Buntin played in 42 games as a rookie for the Pistons in the 1965–66 season, averaging 7.7 points and 6.0 rebounds. He was ordered by the Pistons to lose weight and was involved in a conflict with player-coach Dave DeBusschere. Buntin was suspended and then released by the Pistons before the start of the 1966–67 NBA season.

In 1966–1967, Buntin played with the Battle Creek Braves and Twin Cities Sailors of the North American Basketball League under Battle Creek Coach Med Park and Twin Cities Coach Johnny Egan.

In 1967–1968, he played in the preseason with the Indiana Pacers of the American Basketball Association.

In January, 1967, Buntin signed a contract with the Detroit Lions of the National Football League. Weight was cited as an issue in his professional athletic pursuits.

==Death==
During a pick-up basketball game on May 9, 1968, Buntin suffered a fatal heart attack. He was survived by his parents William and Rosa, sister Beverly and three children.

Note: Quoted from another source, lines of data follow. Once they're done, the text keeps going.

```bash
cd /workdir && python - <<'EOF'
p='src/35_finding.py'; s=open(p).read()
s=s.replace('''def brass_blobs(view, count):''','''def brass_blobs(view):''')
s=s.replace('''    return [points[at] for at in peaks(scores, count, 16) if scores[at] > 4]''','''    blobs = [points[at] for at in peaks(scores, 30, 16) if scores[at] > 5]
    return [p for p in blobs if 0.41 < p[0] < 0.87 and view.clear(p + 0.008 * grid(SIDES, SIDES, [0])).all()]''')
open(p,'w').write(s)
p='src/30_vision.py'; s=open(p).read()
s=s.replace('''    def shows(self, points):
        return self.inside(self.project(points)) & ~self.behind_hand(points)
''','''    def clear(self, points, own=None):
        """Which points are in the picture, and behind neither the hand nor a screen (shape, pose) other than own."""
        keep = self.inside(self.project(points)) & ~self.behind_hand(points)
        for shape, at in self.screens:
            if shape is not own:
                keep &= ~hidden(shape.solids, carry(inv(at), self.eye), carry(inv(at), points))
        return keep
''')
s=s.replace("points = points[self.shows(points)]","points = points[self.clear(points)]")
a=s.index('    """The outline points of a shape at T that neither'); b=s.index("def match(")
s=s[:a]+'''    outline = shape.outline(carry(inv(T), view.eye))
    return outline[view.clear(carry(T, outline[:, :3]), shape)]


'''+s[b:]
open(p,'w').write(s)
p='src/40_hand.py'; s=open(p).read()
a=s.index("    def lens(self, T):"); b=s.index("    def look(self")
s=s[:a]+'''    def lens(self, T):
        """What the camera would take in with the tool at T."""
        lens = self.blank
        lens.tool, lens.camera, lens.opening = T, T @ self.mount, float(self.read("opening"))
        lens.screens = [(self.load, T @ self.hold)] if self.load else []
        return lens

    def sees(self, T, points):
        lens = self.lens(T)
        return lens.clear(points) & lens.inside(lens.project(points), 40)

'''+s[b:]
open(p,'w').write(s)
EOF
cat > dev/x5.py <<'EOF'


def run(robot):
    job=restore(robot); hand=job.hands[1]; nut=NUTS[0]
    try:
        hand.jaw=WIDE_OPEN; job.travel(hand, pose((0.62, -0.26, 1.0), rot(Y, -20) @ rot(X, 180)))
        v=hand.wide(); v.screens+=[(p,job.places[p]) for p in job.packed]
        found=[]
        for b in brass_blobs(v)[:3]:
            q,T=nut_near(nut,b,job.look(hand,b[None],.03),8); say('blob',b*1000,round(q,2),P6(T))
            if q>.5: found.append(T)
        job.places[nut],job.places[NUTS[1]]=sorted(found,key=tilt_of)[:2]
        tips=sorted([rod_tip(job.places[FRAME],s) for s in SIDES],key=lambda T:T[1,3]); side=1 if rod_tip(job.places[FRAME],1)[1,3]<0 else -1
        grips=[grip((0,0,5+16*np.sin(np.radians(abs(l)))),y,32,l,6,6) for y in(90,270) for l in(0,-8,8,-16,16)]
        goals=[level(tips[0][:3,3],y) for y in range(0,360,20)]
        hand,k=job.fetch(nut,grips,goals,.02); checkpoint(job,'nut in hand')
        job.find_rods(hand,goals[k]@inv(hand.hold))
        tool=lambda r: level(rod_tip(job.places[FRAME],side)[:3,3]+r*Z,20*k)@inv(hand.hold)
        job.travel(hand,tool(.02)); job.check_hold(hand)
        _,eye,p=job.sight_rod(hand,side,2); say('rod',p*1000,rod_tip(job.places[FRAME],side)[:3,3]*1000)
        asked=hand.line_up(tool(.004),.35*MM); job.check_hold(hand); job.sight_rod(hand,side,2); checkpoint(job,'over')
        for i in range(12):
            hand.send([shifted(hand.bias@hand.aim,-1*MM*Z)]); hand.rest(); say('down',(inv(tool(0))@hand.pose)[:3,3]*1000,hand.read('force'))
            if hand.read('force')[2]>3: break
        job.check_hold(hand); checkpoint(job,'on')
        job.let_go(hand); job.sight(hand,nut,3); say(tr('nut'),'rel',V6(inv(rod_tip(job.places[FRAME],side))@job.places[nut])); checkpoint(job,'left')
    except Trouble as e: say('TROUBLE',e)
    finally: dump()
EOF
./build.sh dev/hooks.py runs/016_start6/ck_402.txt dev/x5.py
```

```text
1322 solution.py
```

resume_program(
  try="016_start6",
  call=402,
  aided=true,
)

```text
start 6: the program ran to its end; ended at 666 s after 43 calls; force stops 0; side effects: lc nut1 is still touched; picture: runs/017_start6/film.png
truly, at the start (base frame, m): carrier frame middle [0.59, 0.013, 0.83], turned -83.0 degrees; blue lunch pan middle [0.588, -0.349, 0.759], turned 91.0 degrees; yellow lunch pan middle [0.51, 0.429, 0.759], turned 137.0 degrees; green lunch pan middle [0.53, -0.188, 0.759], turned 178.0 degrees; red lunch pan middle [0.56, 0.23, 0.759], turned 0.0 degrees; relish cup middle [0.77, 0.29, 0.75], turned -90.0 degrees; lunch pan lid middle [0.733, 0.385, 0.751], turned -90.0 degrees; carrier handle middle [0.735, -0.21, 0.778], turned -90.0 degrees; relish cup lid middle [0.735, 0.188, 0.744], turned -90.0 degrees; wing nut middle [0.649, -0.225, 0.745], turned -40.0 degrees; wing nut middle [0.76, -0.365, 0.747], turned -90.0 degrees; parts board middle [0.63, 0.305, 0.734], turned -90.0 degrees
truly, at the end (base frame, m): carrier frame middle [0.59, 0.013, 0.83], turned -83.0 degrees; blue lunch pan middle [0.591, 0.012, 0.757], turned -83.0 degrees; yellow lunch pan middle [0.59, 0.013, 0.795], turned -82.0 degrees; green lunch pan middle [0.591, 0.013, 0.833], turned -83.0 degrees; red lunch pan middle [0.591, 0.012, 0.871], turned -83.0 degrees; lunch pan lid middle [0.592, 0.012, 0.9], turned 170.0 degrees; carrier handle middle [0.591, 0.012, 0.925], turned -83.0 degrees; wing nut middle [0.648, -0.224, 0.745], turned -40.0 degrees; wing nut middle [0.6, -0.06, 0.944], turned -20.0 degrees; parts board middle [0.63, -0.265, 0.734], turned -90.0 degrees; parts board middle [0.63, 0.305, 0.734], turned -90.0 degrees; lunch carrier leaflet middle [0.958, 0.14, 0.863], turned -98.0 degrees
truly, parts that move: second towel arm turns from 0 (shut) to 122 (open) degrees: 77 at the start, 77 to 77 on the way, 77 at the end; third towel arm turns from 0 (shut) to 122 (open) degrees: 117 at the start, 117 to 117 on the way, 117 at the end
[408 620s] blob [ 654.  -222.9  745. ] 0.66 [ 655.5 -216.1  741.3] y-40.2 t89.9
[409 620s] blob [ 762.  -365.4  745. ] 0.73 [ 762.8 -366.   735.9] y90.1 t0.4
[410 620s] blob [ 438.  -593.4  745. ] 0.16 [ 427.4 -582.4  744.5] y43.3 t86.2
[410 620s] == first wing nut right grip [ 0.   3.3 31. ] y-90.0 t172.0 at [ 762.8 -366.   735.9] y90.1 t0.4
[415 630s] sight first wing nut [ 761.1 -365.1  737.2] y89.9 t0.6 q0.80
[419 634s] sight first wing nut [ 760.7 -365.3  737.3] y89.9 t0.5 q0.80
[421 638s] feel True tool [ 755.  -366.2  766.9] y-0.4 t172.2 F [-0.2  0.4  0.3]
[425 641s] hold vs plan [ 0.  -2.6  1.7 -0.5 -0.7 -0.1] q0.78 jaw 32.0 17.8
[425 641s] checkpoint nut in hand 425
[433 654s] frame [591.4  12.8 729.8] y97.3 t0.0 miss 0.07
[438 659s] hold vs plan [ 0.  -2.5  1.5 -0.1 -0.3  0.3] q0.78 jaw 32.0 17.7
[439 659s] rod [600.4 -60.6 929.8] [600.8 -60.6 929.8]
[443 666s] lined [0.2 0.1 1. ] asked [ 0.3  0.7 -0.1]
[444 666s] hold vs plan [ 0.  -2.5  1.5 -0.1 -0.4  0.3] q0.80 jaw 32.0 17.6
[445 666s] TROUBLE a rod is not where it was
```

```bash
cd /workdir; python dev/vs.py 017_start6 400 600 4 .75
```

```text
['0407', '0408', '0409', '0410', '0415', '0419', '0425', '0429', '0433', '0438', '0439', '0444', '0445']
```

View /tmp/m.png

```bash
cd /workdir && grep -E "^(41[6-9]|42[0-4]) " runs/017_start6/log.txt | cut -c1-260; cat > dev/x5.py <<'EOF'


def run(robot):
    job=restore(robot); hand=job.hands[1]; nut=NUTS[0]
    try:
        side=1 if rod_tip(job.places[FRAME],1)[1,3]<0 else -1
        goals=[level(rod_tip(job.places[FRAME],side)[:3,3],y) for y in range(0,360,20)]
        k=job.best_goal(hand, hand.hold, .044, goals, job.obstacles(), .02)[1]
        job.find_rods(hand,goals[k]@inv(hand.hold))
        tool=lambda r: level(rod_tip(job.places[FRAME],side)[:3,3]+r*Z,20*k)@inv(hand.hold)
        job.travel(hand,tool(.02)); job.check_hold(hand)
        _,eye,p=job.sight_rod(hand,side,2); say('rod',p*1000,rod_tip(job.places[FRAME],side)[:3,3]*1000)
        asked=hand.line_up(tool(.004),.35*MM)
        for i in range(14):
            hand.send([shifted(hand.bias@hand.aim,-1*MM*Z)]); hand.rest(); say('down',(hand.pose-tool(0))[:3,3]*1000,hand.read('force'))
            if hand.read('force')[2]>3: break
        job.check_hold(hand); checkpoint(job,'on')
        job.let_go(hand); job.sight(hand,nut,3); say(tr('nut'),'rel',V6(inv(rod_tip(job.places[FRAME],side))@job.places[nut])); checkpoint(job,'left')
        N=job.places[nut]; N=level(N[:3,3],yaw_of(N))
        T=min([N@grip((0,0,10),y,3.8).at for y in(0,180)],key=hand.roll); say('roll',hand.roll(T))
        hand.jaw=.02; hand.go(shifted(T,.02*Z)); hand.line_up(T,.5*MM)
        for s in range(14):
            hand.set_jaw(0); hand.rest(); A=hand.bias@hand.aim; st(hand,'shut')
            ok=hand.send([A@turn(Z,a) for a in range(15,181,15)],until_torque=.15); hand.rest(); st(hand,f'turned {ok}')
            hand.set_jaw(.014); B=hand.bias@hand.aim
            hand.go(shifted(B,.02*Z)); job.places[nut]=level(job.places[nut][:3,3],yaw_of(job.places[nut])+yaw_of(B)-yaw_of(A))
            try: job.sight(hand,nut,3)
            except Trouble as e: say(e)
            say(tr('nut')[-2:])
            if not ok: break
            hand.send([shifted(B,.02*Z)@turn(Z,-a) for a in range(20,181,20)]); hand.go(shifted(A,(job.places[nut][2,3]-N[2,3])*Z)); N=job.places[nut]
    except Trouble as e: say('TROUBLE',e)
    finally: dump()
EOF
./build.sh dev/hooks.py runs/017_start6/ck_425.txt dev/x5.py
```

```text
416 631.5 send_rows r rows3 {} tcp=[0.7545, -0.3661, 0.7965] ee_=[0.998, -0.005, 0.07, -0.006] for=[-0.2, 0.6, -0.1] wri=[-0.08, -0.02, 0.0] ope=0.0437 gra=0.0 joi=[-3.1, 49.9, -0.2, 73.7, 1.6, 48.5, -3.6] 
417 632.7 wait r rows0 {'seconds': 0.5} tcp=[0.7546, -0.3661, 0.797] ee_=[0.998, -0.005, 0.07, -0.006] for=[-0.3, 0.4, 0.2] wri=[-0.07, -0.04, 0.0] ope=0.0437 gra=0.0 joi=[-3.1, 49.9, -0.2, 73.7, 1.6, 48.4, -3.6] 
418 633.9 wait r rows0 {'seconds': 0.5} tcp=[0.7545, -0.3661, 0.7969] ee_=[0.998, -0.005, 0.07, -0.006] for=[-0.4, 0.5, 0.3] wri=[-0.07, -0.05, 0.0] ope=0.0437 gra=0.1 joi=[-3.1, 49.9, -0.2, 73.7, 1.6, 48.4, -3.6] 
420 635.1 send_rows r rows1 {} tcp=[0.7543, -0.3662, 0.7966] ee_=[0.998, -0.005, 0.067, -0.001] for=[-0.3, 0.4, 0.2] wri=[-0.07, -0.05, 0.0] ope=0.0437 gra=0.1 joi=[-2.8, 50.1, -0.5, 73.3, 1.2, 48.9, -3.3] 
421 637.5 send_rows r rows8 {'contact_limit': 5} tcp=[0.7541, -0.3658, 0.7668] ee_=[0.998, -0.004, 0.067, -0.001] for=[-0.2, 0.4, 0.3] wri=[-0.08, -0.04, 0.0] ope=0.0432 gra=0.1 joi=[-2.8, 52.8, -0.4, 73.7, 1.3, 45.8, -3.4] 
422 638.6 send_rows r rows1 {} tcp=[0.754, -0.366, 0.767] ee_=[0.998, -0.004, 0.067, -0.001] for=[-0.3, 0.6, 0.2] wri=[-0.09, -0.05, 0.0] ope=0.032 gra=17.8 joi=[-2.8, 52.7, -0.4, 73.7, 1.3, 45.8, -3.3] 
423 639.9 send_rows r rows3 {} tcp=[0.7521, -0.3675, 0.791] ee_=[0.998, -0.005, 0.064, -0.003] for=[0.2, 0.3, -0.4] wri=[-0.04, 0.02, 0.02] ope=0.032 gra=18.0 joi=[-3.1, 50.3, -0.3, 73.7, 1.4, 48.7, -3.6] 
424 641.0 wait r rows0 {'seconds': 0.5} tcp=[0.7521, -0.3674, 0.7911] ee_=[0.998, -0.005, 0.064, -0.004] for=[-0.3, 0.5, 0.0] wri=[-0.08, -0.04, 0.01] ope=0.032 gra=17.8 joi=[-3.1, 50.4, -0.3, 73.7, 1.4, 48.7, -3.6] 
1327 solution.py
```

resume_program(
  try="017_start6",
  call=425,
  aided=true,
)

Former teammate George Pomey said, "(Buntin) was a very easy going, jovial guy who could keep his calm during the toughest games. He accepted everything as it was, never letting things bother him. This was his problem in the pros."

==Career statistics==

===NBA===
Source

====Regular season====

| Year | Team | GP | MPG | FG% | FT% | RPG | APG | PPG |
|---|---|---|---|---|---|---|---|---|
| 1965–66 | Detroit | 42 | 17.0 | .395 | .615 | 6.0 | .9 | 7.7 |

==Honors==
Buntin has received numerous posthumous honors for his accomplishments in basketball, including:
- He was inducted into the University of Michigan Athletic Hall of Honor in 1980. Only two basketball players, Cazzie Russell and Rudy Tomjanovich were inducted into the Hall of Honor before Buntin.
- In 2006, Buntin's jersey (#22) was honored and hung from the rafters at Crisler Arena. Buntin's jersey became the fifth to be honored in Crisler Arena. Only Cazzie Russell's jersey is retired.
- The award given each year to the best player on the Michigan basketball team is the "Bill Buntin Most Valuable Player Award." Notable past winners include Darius Morris (2011), Trey Burke (2012, 2013), Nik Stauskas (2014), and Zak Irvin (co-winner 2015, 2016).